Friday, May 18, 2007

Radiation Burn and Other Cancers

First of all there is a lot of "horror" stories about the damage done to your body and other organs during radiation (of any kind) to the prostate. The prostate is located between the rectum and the bladder - both of which may get radiation. This is where the expertise of the Radiation Oncologist comes to play. With proper mapping and being able to follow the prostate when it moves is important to the overall cure and radiation burn of other organs.

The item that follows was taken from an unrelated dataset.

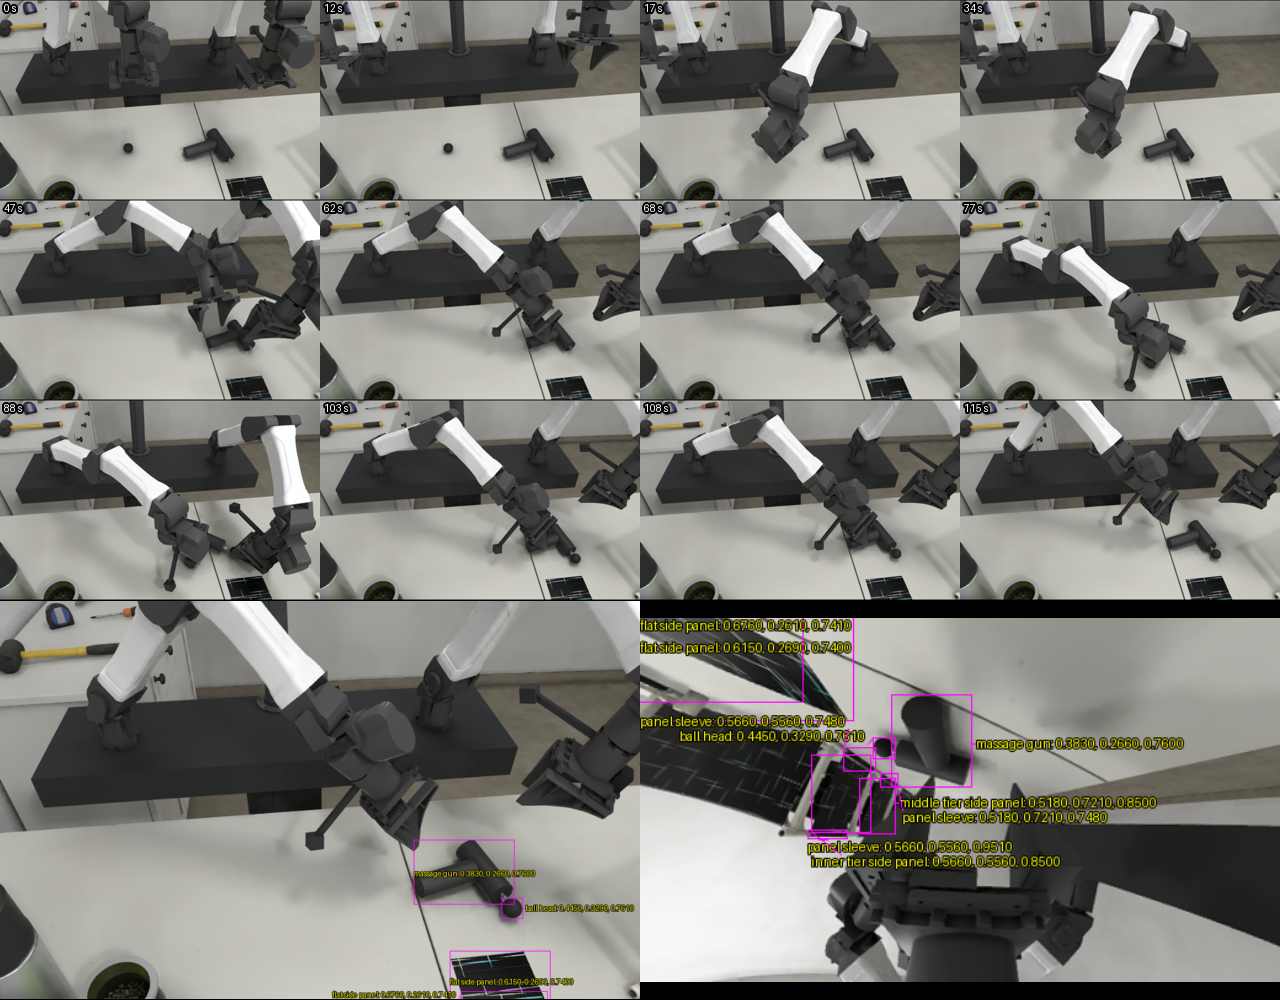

The newer methods of external beam radiation are called IMRT (Intensity Modulated RadioTherapy). There are a number of "offshoots" of this but still in the same category. The fine control the doctor has of the beam is the clue. The doctor can take a wide sweep of the area in the hope of getting all the cancer or he can narrow the beam to include the prostate and exclude the surrounding area. This is not to say the surrounding area does not get radiation but simply to say that it only gets what might have spread from the radiation to the gland. However this is not usually enough to cause radiation burn or problems with urination, etc. But the skill of the doctor is all important here. The higher the skill the less damage to the surrounding area.

A little known fact among patients is that the prostate gland moves. It actually can move up to about 1cm in any direction at any time dependant on breathing, a full bladder, a full colon, etc. In addition to this movement patients frequently have undiagnosed ECP (Extra Capsuler Penetration) or ECE (Extra Capsuler Extension). These are little nubs that are cancer that is pushing out from the prostate gland itself. Now this is not necessarily a spread of the disease outside the local area (metastatic cancer) but it does show a good chance the cancer may have spread.

Therefore when the external beam radiation is done one has to allow for the movement plus any ECE. This means the beam has to spread over an area wider than the prostate gland - and this may mean radiating some of the other organs. This may well be an area where the doctor does not leave adequate beam around the gland and you get recurrence. If the doctor is experienced in giving radiation to the prostate area he knows where he can fudge and not give a full does and where he believes may leave side effects.

In the terms of Brachytherapy (seed implants, either permanent or temporary) you really have the best most precise radiation to the gland that is possible - radiating from the inside out. Again the expertise of the doctor comes into play. Simply if he does not have the experience to not place seeds in areas that will burn other organs - then he burns. It actually is a very complicated procedure to place adequate seeds where you have cancer and reduce the dose in areas not likely to have cancer. To me it is IMRT at its best but IMRT only applies to External Beam Radiation.

How can you know which doctor has the best (or worse) record of side effects. Unfortunately you can't unless the doctor has published, in a peer reviewed journal, his record along with his side effects. But most doctors will not do this - they simply tell you everything will be OK or they tell you nothing. Simply only take what the doctor says with a grain of salt - knowing that he will make money doing the procedure and that frequently is more important than telling the patient the facts. If he does not trace his patients for studies - he really does not know the facts. I know doctors who have published their results and yet in a meeting with patients they always say their results are around 10 points higher that the published paper. He knows that few will ever question and if they do - he has a canned presentation that would make the best talking salesman you ever met - seem like a novice. Don't ever forget that money drives this business at all levels.

Then you learn the problems after the procedure is done. Some doctors may measure these side effects differently. For example does being impotent mean that you can not get an erection, you cannot hold n erection, it takes Viagra or similar drugs to get an erection. Doctors may use any of these but usually in studies they decide you are not impotent if you can get an erection with Viagra or similar drugs or other mechanical means. To me, at least, my definition would be you are impotent if you cannot get an erection without aids of any kind that last long enough to complete the sex act with you partner. But this figure would be too high and the doctors want to lower the impotency rate so they dig up other definitions.

Only with studies published in peer reviewed journals do you ever know anything about the side effects of any doctor and the same goes for the results. If you are handed a slick brochure or white paper from your doctor giving you his results - ask them where they are published. If they are not peer reviewed published studies - they really are not worth the paper they are published on. Even when you read the full study and really understand the published studies and how they work - you may be mislead. Sometimes it seems the doctors are trying to confuse you with words, etc. to hide the real truth.

Now with all of this said it seems that we have some people who will burn more easier than others. These people may well report burns even with the best and most experienced of docs. Just because someone reports major problems they have had with a procedure does not necessarily mean that the doctor did a bad job. If you could find out how many had this problem you might be able to say "bad doctor" but this kind of doctor will never let you know how often he has bad results. They believe they are all experts on level with anyone else.

As for damage done that may cause other cancers later there is some evidence that this may be so - but the cancers that are caused are created many years out - years that many of us will be gone from other causes. To me this was so far outside that it was not a consideration when I chose to have Brachytherapy followed by External Beam Radiation.